6. Limitation of Liability.
(a) Primary Adviser shall not be liable for any error of judgment or mistake of law or for any loss suffered by the Trust in connection with the matters to which this Agreement relates including, without limitation, losses that may be sustained in connection with the allocation or reallocation of assets among various asset categories by the Trust, the retention or termination of any investment management organization by the Trust or any recommendation or investment made by any such organization, whether or not any such action was taken in reliance upon information provided by Primary Adviser as part of the services that Primary Adviser is obligated to provide hereunder except a loss resulting from willful misfeasance, bad faith or gross negligence on the part of Primary Adviser in the performance of its duties or from reckless disregard by Primary Adviser of its obligations and duties under this Agreement.
(b) Notwithstanding the foregoing, Primary Adviser expressly agrees that the Trust may rely upon information provided, in writing, by Primary Adviser to the Trust (including, without limitation, information contained in Primary Adviser’s then current Form ADV) in accordance with Section 8 of this Agreement or otherwise, in preparing the Trust’s registration statement and amendments thereto and certain periodic reports relating to the Trust and its Portfolios that are required to be furnished to shareholders of the Trust and/or filed with the Securities and Exchange Commission (collectively, “SEC Filings”). Primary Adviser agrees to indemnify and hold harmless the Trust and each of its Trustees, officers and employees from any claims, liabilities and expenses, including reasonable attorneys’ fees, incurred as a result of any untrue statement or alleged untrue statement of a material fact made by Primary Adviser in any such written information and upon which the Trust relies in preparing any SEC Filing, or any omission or alleged omission to state in such written information a material fact necessary to make such statements not misleading (“material omission”). Primary Adviser will not, however, be required to so indemnify any person under this Section 6 to the extent that, in making any such statement or material omission, Primary Adviser relied upon an untrue or alleged untrue statement of material fact made by, or material omission on the part of, any officer, Trustee or agent of the Trust (other than an officer, Trustee or agent that is an employee, officer or director of Primary Adviser) or where such statement or material omission was made in reliance upon information furnished, in writing, by any such officer, Trustee or agent, including, without limitation, custodian banks, administrators, distributors, accounting agents or investment advisers other than Primary Adviser.
7. Permissible Interest.
Subject to and in accordance with the Trust’s Declaration of Trust and By-laws and corresponding governing documents of Primary Adviser, Trustees, officers, agents and shareholders of the Trust may have an interest in Primary Adviser as officers, directors, agents and/or shareholders or otherwise.

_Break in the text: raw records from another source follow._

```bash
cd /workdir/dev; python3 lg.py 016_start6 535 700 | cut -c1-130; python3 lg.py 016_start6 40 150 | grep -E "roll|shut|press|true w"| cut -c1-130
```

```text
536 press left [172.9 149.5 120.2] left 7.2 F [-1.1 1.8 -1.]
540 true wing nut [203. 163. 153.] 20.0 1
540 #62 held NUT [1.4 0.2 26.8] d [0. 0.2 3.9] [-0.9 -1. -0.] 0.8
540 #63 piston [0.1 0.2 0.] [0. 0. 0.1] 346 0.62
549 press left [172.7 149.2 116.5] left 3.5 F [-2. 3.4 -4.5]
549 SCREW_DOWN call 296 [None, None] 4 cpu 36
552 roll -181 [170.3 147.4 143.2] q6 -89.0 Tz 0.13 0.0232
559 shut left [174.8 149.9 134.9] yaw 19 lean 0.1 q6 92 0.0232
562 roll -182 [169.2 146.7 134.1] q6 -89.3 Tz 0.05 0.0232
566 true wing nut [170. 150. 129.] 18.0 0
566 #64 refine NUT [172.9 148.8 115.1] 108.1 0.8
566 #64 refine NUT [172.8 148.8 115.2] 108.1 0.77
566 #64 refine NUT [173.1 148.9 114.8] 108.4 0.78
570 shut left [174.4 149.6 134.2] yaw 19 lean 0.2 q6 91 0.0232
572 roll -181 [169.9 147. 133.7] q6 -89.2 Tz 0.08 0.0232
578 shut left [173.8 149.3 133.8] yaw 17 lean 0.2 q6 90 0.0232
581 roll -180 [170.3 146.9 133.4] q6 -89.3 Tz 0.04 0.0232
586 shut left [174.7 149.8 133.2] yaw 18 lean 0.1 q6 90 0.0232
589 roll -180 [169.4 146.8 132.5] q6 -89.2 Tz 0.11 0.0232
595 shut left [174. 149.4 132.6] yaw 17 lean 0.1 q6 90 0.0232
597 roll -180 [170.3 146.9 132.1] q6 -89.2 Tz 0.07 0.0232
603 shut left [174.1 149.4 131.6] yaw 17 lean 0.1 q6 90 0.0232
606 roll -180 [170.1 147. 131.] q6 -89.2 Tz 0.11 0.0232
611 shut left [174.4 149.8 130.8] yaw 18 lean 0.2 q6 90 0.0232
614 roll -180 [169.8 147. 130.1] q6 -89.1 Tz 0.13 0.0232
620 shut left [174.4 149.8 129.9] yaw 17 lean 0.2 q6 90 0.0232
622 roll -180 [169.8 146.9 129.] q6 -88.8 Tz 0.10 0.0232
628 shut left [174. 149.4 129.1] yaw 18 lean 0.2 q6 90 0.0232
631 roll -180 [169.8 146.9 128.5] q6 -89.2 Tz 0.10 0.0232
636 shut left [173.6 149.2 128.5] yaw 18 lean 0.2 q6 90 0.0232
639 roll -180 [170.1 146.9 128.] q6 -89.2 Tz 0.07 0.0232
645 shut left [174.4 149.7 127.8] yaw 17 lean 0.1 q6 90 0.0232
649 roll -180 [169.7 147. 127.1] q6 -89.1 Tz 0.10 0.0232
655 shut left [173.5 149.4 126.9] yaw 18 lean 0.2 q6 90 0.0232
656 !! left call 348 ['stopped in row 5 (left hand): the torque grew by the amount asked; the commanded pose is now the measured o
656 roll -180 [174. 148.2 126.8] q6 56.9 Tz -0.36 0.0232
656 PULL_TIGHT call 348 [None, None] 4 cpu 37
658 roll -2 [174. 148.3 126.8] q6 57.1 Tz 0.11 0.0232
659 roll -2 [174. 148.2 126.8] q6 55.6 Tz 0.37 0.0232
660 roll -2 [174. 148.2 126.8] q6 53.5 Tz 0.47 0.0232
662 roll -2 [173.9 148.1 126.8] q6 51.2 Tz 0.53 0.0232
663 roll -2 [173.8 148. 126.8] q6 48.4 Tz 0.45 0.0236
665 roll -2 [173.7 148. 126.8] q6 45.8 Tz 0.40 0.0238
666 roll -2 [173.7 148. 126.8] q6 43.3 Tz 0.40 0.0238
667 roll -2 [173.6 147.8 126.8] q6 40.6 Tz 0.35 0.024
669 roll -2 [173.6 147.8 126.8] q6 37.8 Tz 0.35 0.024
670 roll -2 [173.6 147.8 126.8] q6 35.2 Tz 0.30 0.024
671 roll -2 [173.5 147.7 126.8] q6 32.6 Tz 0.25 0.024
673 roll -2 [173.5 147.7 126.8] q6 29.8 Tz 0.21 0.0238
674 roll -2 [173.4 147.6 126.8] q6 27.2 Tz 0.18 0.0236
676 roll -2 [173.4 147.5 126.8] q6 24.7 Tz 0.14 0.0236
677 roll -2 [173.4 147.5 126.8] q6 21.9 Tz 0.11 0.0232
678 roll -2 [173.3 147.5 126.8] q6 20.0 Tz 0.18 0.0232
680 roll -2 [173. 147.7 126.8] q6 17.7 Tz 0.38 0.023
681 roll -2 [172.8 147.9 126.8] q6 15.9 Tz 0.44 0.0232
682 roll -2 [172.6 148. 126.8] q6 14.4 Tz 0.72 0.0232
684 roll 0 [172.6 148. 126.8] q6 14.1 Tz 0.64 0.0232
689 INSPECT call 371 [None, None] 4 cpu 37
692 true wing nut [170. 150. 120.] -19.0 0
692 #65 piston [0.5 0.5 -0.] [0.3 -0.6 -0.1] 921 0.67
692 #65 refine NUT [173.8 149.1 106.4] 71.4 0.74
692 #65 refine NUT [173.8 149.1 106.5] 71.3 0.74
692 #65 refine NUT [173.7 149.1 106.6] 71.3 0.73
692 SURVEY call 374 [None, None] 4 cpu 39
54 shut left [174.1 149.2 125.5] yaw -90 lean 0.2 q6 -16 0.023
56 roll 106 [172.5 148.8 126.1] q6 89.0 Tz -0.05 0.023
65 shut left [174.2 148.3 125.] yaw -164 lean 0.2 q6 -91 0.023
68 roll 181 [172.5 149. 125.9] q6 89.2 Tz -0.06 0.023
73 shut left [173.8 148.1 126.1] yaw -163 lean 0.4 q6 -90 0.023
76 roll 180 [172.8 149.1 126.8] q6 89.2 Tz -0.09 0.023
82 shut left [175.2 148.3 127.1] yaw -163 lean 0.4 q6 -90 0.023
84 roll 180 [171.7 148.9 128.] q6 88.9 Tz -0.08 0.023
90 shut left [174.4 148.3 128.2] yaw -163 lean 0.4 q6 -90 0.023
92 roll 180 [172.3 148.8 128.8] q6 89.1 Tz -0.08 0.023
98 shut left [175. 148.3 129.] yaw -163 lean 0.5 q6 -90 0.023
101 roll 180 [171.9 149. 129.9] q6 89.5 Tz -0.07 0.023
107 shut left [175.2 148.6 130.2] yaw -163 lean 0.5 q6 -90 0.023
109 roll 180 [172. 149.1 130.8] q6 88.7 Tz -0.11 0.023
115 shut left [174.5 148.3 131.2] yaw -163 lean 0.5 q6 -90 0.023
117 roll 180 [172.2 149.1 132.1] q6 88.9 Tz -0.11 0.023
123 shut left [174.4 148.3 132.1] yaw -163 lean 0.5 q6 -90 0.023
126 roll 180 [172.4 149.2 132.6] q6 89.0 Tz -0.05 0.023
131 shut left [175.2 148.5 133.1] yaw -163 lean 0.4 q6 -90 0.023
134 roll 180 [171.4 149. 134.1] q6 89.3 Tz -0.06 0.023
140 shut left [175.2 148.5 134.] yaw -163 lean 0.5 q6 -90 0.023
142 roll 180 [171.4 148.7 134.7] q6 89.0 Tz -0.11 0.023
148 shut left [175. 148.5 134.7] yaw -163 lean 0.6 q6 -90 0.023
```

Primary Adviser may also have similar interests in the Trust. The effect of any such interrelationships shall be governed by said governing documents and the provisions of the Investment Company Act.
8. Duration, Termination and Amendments.
(a) This Agreement shall become effective as of the date first written above and shall continue in effect for two years. Thereafter, this Agreement shall continue in effect from year to year for so long as its continuance is specifically approved at least annually by (i) a majority of the Board or the vote of the holders of a majority of the Trust’s outstanding voting securities; and (ii) the affirmative vote, cast in person at a meeting called for the purpose of voting on such approval, of a majority of the Independent Trustees.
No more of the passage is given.